First up, The Los Angeles Times reports the feds shut down a company in California that was supposedly selling death futures contracts (aka viaticals.)

Death future contracts are a sketchy area of the investing world where people buy the rights to someone else’s life insurance policy and then hope the original policy holder dies in a hurry so they can collect. On a personal and ethical level, I’m opposed to death future contracts.

But the field has also been fraught with business concerns over the years as well. Now we have this report that an organization called Christian Stanley was shut down by the feds for taking nearly $5 million from would be investors. The company’s founder allegedly spent the money on luxury hotels, fancy cars, nightclubbing and more.

When you’re being sold a weird investment like a death future, you have no way to know if the seller is representing that investment honestly because the market is unregulated.

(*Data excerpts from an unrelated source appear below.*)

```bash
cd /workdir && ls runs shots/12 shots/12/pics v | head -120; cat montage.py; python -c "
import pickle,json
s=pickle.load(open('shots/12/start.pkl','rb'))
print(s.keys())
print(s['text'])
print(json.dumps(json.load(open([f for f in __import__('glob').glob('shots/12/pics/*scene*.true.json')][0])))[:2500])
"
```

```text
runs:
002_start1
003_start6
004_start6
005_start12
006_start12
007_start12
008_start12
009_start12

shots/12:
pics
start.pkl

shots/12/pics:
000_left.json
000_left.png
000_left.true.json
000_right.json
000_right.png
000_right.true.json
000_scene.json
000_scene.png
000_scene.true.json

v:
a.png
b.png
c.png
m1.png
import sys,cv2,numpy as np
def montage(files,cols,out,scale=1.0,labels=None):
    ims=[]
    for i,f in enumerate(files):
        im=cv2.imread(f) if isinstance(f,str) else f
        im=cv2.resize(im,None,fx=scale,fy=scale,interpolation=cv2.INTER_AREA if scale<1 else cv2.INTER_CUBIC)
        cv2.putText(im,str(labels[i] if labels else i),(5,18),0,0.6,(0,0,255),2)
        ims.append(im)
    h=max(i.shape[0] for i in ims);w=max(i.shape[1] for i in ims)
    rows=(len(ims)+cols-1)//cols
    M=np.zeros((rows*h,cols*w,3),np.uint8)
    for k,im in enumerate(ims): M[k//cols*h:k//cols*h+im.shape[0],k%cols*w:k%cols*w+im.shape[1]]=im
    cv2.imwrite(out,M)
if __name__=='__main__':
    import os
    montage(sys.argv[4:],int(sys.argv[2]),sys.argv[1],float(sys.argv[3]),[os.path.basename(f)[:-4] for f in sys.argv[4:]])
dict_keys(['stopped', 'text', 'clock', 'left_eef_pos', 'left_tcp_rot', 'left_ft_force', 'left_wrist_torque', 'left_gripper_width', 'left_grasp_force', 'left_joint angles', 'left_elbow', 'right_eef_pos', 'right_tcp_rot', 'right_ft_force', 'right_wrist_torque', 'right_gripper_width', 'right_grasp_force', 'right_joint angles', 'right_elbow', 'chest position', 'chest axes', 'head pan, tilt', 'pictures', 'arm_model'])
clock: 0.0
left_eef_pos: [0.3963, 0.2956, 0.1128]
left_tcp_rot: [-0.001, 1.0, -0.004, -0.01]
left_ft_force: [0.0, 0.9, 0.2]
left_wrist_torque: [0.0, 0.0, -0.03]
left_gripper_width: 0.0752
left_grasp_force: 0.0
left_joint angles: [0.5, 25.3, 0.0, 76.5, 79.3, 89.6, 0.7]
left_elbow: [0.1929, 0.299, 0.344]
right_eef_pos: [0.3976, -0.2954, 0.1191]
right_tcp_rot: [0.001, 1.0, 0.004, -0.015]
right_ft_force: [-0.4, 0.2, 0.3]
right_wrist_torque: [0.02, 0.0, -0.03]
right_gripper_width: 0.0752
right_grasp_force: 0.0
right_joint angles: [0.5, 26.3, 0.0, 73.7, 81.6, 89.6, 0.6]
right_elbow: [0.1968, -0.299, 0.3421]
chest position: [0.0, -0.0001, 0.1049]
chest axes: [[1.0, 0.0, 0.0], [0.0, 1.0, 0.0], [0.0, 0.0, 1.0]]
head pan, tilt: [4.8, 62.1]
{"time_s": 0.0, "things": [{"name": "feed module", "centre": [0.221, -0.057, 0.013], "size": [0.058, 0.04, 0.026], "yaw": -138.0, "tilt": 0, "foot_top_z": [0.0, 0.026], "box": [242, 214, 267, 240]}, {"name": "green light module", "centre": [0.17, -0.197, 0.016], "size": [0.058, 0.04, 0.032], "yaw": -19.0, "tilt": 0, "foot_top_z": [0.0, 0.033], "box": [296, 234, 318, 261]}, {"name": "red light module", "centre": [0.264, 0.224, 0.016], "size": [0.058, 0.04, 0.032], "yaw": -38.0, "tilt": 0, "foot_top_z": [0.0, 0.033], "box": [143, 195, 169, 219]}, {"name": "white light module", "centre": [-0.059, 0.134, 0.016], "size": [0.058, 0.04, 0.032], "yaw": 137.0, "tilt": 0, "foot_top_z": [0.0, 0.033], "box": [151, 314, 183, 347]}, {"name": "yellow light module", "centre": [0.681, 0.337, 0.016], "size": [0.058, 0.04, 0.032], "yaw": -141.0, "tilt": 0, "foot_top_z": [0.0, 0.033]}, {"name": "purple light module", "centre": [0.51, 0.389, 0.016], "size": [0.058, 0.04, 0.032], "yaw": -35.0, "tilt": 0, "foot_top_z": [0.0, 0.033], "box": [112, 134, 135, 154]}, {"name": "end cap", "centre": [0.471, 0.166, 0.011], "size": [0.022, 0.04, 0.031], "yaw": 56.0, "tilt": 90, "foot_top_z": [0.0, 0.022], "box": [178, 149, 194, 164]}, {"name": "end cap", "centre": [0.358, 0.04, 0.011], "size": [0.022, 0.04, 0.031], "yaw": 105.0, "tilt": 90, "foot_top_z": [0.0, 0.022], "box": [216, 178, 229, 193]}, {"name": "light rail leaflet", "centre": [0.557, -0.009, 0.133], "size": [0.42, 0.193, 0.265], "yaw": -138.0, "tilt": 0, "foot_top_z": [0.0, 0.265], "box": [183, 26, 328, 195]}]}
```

My advice is to just steer clear of these kinds of things.

If the economic disincentive is not enough, think of the ethical dilemma of hoping to make money on somebody dying in a hurry!

Meanwhile, Bloomberg reports that a Florida outfit was ripping off retirees and teachers by promising annual returns of 124% in private equity funds. But the crooks just took money and did no investing whatsoever. Instead, they produced false statements each month and then the whole thing collapsed with $22 million gone.

There’s a common theme here: Fast talkers are convincing individuals — at a time when nothing seems safe and safe means puny returns — that they have a way to make a fortune of money. Don’t believe somebody’s invented a new magic show that suspends the laws of economics and investing!